Mashreq Group CEO Ahmed Abdelaal. The bank said it will provide a "comprehensive suite" of services in Oman Wam
Mashreq Group CEO Ahmed Abdelaal. The bank said it will provide a "comprehensive suite" of services in Oman
  • Mashreq assets worth $69bn
  • Oman ‘essential’ to growth plan
  • Non-retail focus initially

Mashreq, the UAE’s fifth largest bank by assets, has launched operations in Oman in what it says is a strategic move to support the sultanate’s economic diversification plans.

Oman’s banking industry has more than doubled in size since 2013 but may lack the scale to meet state financing needs, experts told AGBI last October, with lenders already stretched in terms of their loan-to-deposit ratios.

These dynamics seem to have convinced Mashreq, which had assets of AED254 billion ($69 billion) as of September 30, to enter Oman.

The lender will focus on the Gulf state’s corporate and public sectors, rather than retail customers, it said in a statement.

“The bank aims to unlock value in critical sectors like tourism, logistics, manufacturing and renewable energy, in line with Oman’s economic objectives,” the statement said.

Mashreq, which is based in Dubai, will provide “a comprehensive suite” of banking services, including treasury, global transaction banking and sustainable finance.

The UAE is Oman’s top importer and the No 2 destination for Omani exports, AGBI research shows.

“Oman’s strategic location and its dynamic economic landscape make it essential to Mashreq’s international growth ambitions,” Mashreq CEO Ahmed Abdelaal said in the statement.

“Our commitment is to high-growth markets, leveraging trade, investment and corporate banking opportunities.”

Credit ratings agencies have upgraded Oman several times in the past few years after it succeeded in reducing the borrowings of government-related entities (GREs).

Oman has a rating of BBB- with S&P. A rating of BBB and above is classified as “investment grade”, a status the country had as recently as 2016.

Oman's sovereign ratings

Oman has six domestic commercial banks and one domestic Islamic bank, while seven other foreign commercial banks are licensed to operate in the sultanate. These include First Abu Dhabi, Qatar National Bank, Standard Chartered and two Iranian banks, the central bank website shows.

Domestic commercial banks have combined assets of about $115 billion, according to the most recent central bank report. Bank Muscat holds 32 percent of these, AGBI calculates based on S&P Global data, while Sohar International Bank (17 percent) and National Bank of Oman (12 percent) also have sizeable market shares.

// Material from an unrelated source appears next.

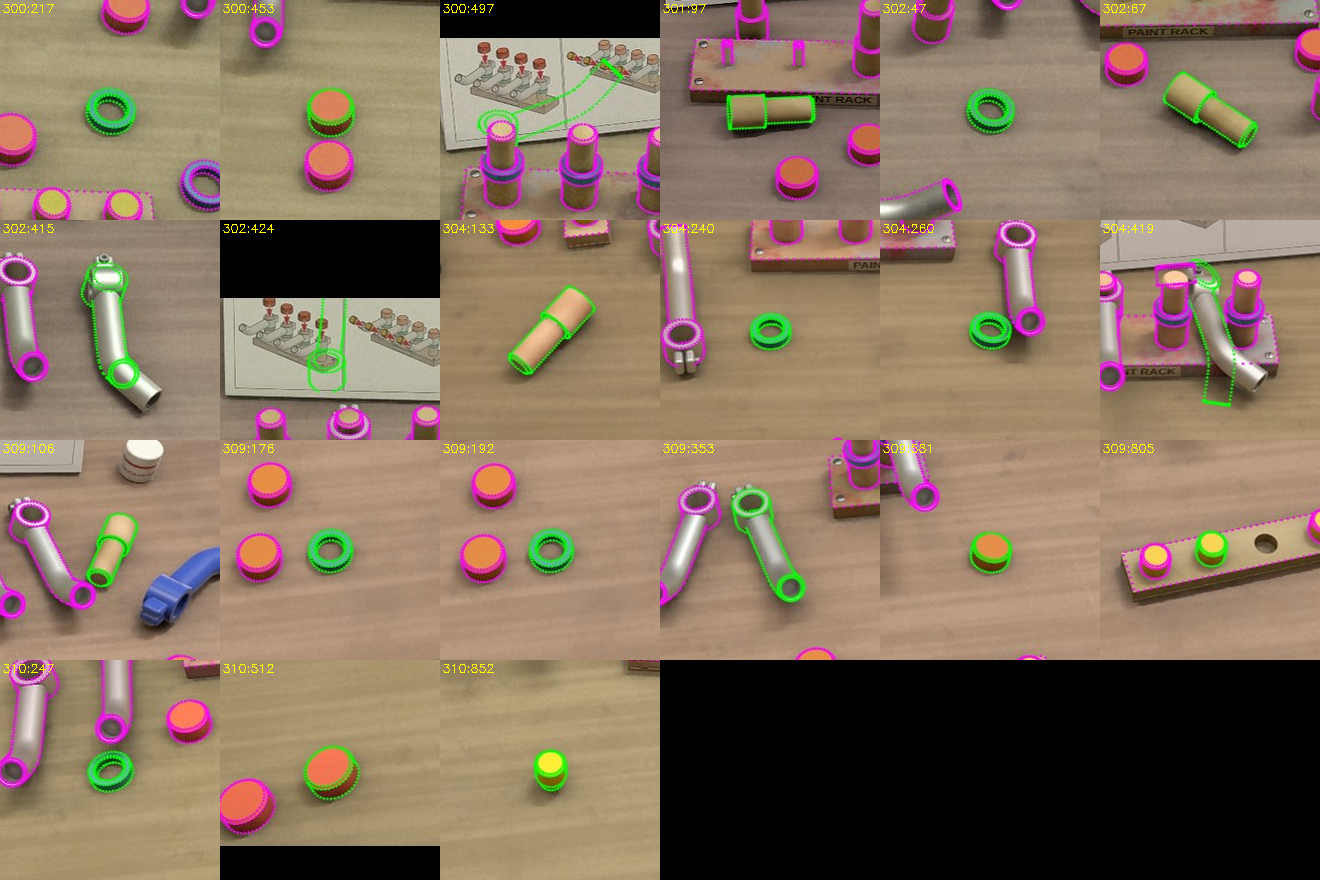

Bank Muscat made a net profit of OMR170.8 million ($444 million) in the nine months to September 30, 2024, up 7.5 percent versus the prior-year period as its net interest income, Islamic financing income and fees and commissions all grew. The lender has yet to publish its fourth-quarter results.

Oman’s real GDP is likely to expand 3.1 percent in 2025 and 4.4 percent in 2026, the International Monetary Fund forecasts.

The country’s sovereign wealth fund in December said that along with benign inflation levels, lower interest rates will “stimulate investments, bolster private consumption and attract higher FDI inflows”.